Rothwell, S.; Chinoy, H.; Lamb, J. A.; Miller, F. W.; Rider, L. G.; Wedderburn, L. R.; McHugh, N. J.; Mammen, A. L.; Betteridge, Z. E.; Tansley, S. L.; Bowes, J.; Vencovsky, J.; Deakin, C. T.; Danko, K.; Vidya, L.; Selva-O'Callaghan, A.; Pachman, L. M.; Reed, A. M.; Molberg, O.; Benveniste, O.; Mathiesen, P. R.; Radstake, Trdj; Doria, A.; de Bleecker, J.; Lee, A. T.; Hanna, M. G.; Machado, P. M.; Ollier, W. E.; Gregersen, P. K.; Padyukov, L.; O'Hanlon, T. P.; Cooper, R. G.; Lundberg, I. E.

Ann Rheum Dis. 2019 May 30; 78(7):996-1002


OBJECTIVES: Idiopathic inflammatory myopathies (IIM) are a spectrum of rare autoimmune diseases characterised clinically by muscle weakness and heterogeneous systemic organ involvement. The strongest genetic risk is within the major histocompatibility complex (MHC). Since autoantibody presence defines specific clinical subgroups of IIM, we aimed to correlate serotype and genotype, to identify novel risk variants in the MHC region that co-occur with IIM autoantibodies. METHODS: We collected available autoantibody data in our cohort of 2582 Caucasian patients with IIM. High resolution human leucocyte antigen (HLA) alleles and corresponding amino acid sequences were imputed using SNP2HLA from existing genotyping data and tested for association with 12 autoantibody subgroups. RESULTS: We report associations with eight autoantibodies reaching our study-wide significance level of p<2.9x10(-5). Associations with the 8.1 ancestral haplotype were found with anti-Jo-1 (HLA-B*08:01, p=2.28x10(-53) and HLA-DRB1*03:01, p=3.25x10(-9)), anti-PM/Scl (HLA-DQB1*02:01, p=1.47x10(-26)) and anti-cN1A autoantibodies (HLA-DRB1*03:01, p=1.40x10(-11)). Associations independent of this haplotype were found with anti-Mi-2 (HLA-DRB1*07:01, p=4.92x10(-13)) and anti-HMGCR autoantibodies (HLA-DRB1*11, p=5.09x10(-6)). Amino acid positions may be more strongly associated than classical HLA associations; for example with anti-Jo-1 autoantibodies and position 74 of HLA-DRB1 (p=3.47x10(-64)) and position 9 of HLA-B (p=7.03x10(-11)).
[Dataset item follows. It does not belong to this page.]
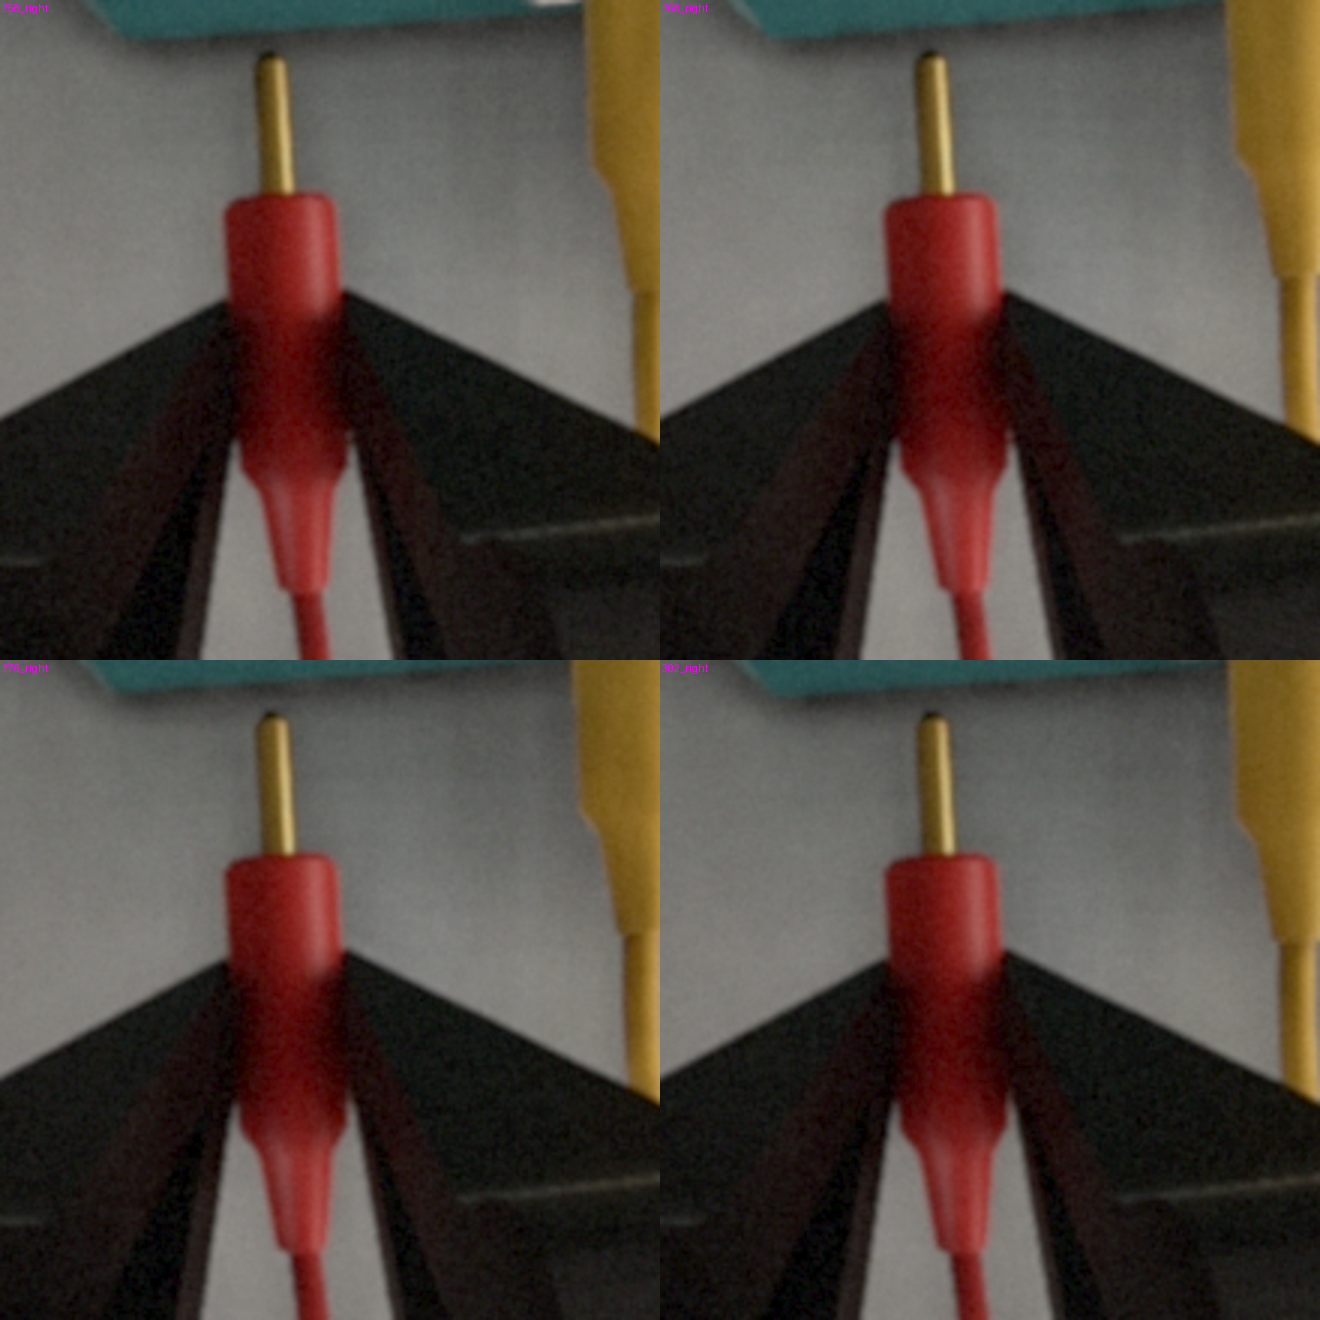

We report novel genetic associations with HLA-DQB1 anti-TIF1 autoantibodies and identify haplotypes that may differ between adult-onset and juvenile-onset patients with these autoantibodies. CONCLUSIONS: These findings provide new insights regarding the functional consequences of genetic polymorphisms within the MHC. As autoantibodies in IIM correlate with specific clinical features of disease, understanding genetic risk underlying development of autoantibody profiles has implications for future research.